On 11/9/25 07:54, Mike Rapoport wrote:
(added Nathan for clang advice)
On Fri, Nov 07, 2025 at 04:08:55PM -0800, Andrew Morton wrote:
On Fri, 7 Nov 2025 10:27:27 +0100 "David Hildenbrand (Red Hat)" david@kernel.org wrote:
On 06.11.25 13:02, Ankit Khushwaha wrote:
On Thu, Nov 06, 2025 at 12:18:57PM +0100, David Hildenbrand (Red Hat) wrote:
On 06.11.25 11:49, Ankit Khushwaha wrote:
Pointer arthemitic with 'void * addr' and 'unsigned long long dest_alignment' triggers following warning:
mremap_test.c:1035:31: warning: pointer comparison always evaluates to false [-Wtautological-compare] 1035 | if (addr + c.dest_alignment < addr) { | ^
typecasting 'addr' to 'unsigned long long' to fix pointer comparison.
With which compiler are you seeing this?
Hi David,
clang version 20.1.8 (Fedora 20.1.8-4.fc42) raised this warning.
To reproduce: make -C tools/testing/selftests/mm CC=clang
Thanks, and thanks to Lorenzo for the details.
Acked-by: David Hildenbrand (Red Hat) david@kernel.org
I must say, applying this would be an unhappy life event.
if (void* + ulong < void*)
makes perfect sense in a world which permits void* arithmetic (ie, ours). So what the heck is clang doing??
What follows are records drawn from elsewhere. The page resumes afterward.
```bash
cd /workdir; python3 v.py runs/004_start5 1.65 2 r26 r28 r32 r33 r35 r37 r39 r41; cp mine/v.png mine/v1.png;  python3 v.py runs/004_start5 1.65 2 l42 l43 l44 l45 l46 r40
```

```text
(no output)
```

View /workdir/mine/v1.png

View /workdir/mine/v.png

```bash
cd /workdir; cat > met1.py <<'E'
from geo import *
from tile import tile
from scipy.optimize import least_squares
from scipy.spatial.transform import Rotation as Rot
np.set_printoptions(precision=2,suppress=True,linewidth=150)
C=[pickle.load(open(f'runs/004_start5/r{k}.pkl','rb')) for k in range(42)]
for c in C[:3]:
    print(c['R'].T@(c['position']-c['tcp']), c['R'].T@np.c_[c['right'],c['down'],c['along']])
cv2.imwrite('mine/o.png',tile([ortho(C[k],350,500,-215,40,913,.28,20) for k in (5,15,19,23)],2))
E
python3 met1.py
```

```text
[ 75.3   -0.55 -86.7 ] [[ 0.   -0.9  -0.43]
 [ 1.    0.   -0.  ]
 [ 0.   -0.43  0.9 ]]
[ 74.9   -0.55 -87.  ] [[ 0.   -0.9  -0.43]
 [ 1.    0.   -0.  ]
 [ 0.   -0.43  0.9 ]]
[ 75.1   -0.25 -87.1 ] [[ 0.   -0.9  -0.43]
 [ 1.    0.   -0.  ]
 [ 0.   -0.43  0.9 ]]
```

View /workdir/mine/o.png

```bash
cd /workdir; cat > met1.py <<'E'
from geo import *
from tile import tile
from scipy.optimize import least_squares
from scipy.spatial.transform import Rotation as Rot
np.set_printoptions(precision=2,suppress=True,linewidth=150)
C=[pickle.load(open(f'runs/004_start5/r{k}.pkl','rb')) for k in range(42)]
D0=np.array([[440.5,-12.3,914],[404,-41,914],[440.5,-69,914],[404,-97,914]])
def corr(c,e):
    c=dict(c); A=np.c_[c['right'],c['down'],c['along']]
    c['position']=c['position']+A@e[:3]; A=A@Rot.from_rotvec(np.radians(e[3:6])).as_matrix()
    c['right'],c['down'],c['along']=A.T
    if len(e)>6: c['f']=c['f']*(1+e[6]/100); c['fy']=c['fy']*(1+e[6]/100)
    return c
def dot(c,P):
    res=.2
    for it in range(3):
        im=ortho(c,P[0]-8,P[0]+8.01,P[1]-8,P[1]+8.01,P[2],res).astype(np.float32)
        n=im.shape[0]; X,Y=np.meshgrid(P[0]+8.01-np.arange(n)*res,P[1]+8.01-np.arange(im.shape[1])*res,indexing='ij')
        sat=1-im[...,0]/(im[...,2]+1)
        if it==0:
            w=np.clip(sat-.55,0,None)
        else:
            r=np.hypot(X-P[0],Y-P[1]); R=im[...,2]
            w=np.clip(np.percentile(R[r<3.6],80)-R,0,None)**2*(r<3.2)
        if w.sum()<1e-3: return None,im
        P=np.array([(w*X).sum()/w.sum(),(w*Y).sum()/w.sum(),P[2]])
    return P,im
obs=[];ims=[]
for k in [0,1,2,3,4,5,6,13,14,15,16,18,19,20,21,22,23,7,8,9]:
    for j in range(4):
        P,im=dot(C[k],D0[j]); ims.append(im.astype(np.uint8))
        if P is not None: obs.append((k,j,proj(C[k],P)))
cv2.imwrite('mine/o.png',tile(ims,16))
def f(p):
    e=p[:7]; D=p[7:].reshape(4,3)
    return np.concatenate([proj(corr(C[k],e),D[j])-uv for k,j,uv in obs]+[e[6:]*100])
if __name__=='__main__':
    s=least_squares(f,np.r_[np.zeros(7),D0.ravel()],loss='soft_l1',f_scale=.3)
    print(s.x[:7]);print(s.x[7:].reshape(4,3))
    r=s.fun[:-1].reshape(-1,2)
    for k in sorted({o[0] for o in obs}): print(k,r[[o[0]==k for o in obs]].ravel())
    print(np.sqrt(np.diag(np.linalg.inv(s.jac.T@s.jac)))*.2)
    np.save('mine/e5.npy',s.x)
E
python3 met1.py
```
My (not very informed) guess would be something about undefined behavior because pointer arithmetic is strictly speaking only valid within an array, so void* + ulong is also still in the same array, and thus can't become smaller by an overflow, because overflow can't happen if we're still within the same valid array...
But I don't know if this strictness is only applied to the warning itself or to the actual compilation too (does it eliminate everything as dead code then?)
If we do
void *addr2 = addr + c.dest_alignment; if (addr2 < addr) ...
then which statement warns, and why?
As the answer was that nothing warns, I'd think it just isn't able to warn if it's no longer part of the same statement. Whether it also means it's not eliminated as dead code anymore, dunno.